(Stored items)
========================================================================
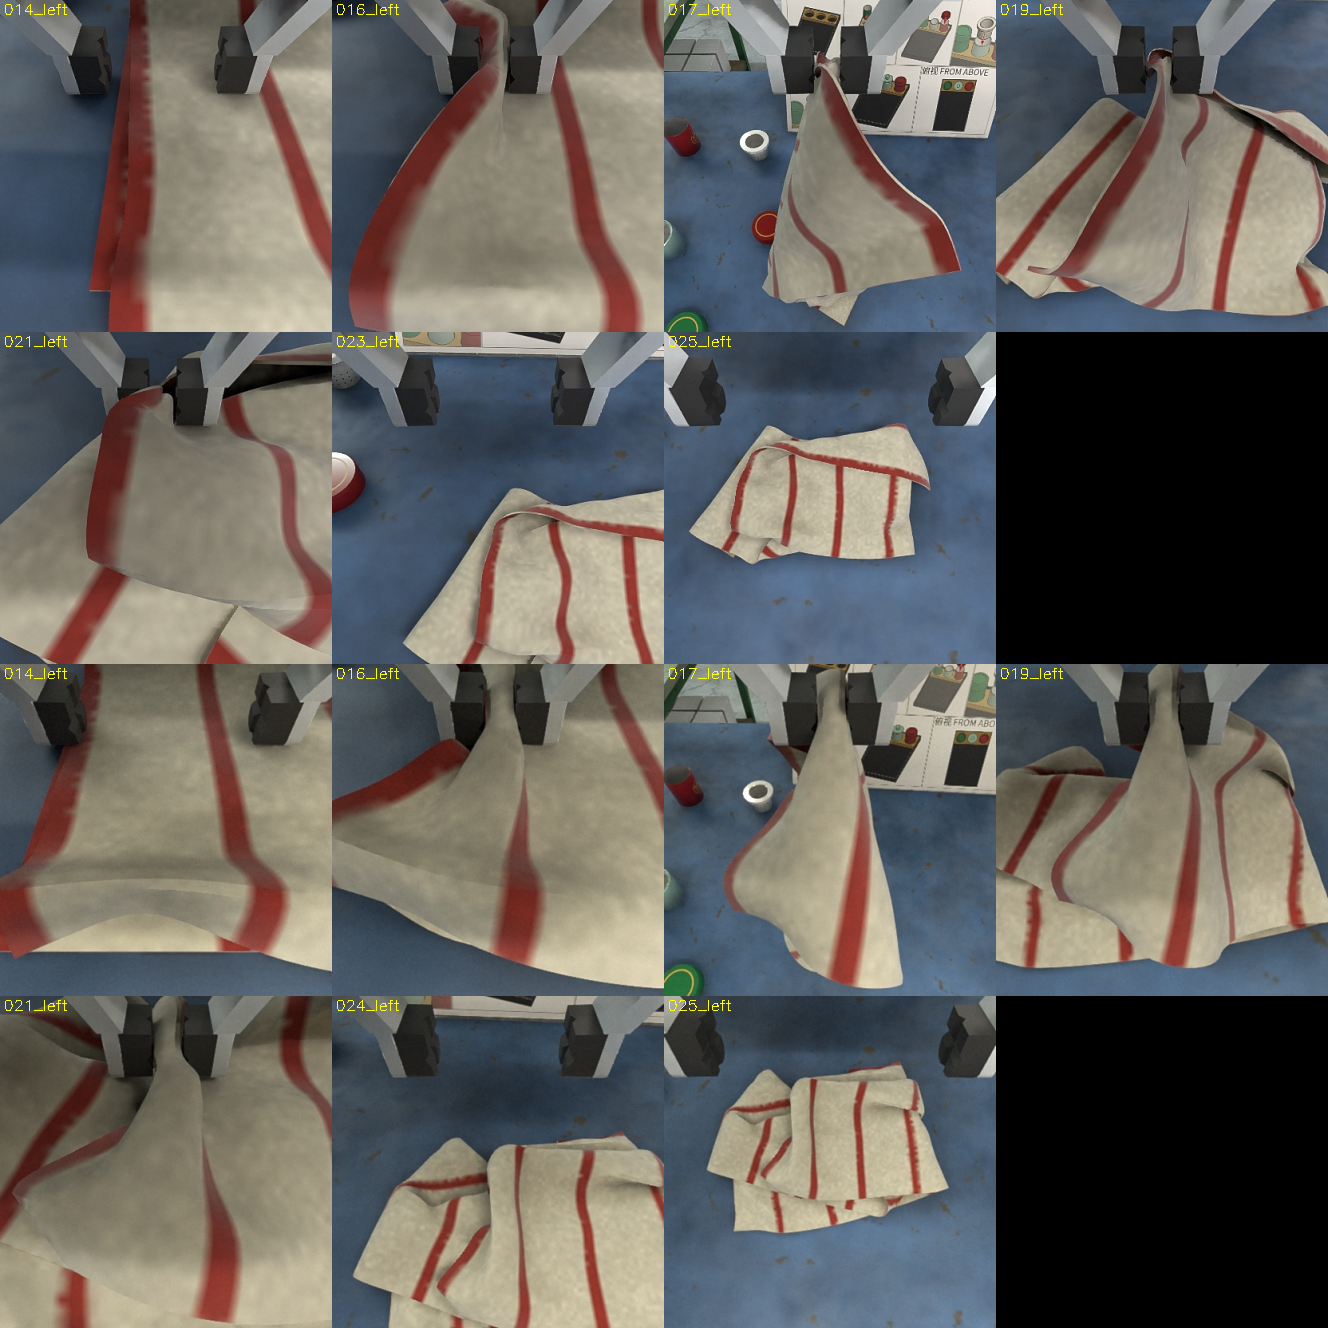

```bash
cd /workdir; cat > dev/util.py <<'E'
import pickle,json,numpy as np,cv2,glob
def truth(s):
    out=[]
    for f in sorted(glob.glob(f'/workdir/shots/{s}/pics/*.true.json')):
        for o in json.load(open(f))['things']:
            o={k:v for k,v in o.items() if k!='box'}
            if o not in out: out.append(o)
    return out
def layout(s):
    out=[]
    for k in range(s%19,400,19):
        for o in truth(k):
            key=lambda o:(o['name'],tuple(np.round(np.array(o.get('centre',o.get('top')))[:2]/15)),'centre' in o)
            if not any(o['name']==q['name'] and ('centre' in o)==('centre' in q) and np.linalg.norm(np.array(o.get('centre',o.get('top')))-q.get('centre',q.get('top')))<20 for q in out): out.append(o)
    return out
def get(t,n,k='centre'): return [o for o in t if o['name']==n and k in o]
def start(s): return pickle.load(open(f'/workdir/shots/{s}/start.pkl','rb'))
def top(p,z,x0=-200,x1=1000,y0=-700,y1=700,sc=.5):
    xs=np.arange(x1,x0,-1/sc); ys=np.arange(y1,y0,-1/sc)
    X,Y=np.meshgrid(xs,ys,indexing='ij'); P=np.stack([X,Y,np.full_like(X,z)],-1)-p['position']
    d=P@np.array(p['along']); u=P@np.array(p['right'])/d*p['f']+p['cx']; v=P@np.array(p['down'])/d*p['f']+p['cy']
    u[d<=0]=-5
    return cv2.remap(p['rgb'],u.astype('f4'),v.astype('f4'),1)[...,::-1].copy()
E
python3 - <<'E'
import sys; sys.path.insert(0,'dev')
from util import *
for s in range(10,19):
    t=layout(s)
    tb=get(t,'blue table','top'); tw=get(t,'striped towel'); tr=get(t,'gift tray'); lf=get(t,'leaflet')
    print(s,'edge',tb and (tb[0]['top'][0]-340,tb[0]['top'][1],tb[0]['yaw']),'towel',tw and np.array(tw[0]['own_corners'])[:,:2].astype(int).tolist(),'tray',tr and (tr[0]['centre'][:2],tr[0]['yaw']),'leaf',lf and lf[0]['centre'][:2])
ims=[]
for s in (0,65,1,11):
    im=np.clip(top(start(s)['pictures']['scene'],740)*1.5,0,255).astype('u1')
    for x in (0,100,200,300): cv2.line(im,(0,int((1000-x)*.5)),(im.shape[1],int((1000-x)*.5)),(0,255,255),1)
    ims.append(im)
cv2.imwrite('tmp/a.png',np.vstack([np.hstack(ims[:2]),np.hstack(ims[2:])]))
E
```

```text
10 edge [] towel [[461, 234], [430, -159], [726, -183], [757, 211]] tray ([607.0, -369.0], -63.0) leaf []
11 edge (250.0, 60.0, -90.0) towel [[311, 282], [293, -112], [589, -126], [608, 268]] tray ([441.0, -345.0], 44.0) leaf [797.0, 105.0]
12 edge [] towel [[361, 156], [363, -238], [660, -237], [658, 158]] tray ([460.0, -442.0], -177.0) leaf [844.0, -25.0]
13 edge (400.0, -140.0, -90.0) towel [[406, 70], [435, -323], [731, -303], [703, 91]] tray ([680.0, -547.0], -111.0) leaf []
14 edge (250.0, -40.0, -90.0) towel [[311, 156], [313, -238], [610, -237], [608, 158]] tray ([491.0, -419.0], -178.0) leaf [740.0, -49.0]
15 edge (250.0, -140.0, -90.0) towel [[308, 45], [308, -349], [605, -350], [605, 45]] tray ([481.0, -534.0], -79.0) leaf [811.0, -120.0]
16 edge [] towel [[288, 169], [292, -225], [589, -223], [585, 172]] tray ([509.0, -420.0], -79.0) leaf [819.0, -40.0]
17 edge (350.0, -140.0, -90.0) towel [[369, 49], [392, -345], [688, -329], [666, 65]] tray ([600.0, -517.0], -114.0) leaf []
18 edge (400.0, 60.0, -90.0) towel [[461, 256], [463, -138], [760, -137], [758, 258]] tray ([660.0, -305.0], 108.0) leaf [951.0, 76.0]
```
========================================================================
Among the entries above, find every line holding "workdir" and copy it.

cd /workdir; cat > dev/util.py <<'E'
    for f in sorted(glob.glob(f'/workdir/shots/{s}/pics/*.true.json')):
def start(s): return pickle.load(open(f'/workdir/shots/{s}/start.pkl','rb'))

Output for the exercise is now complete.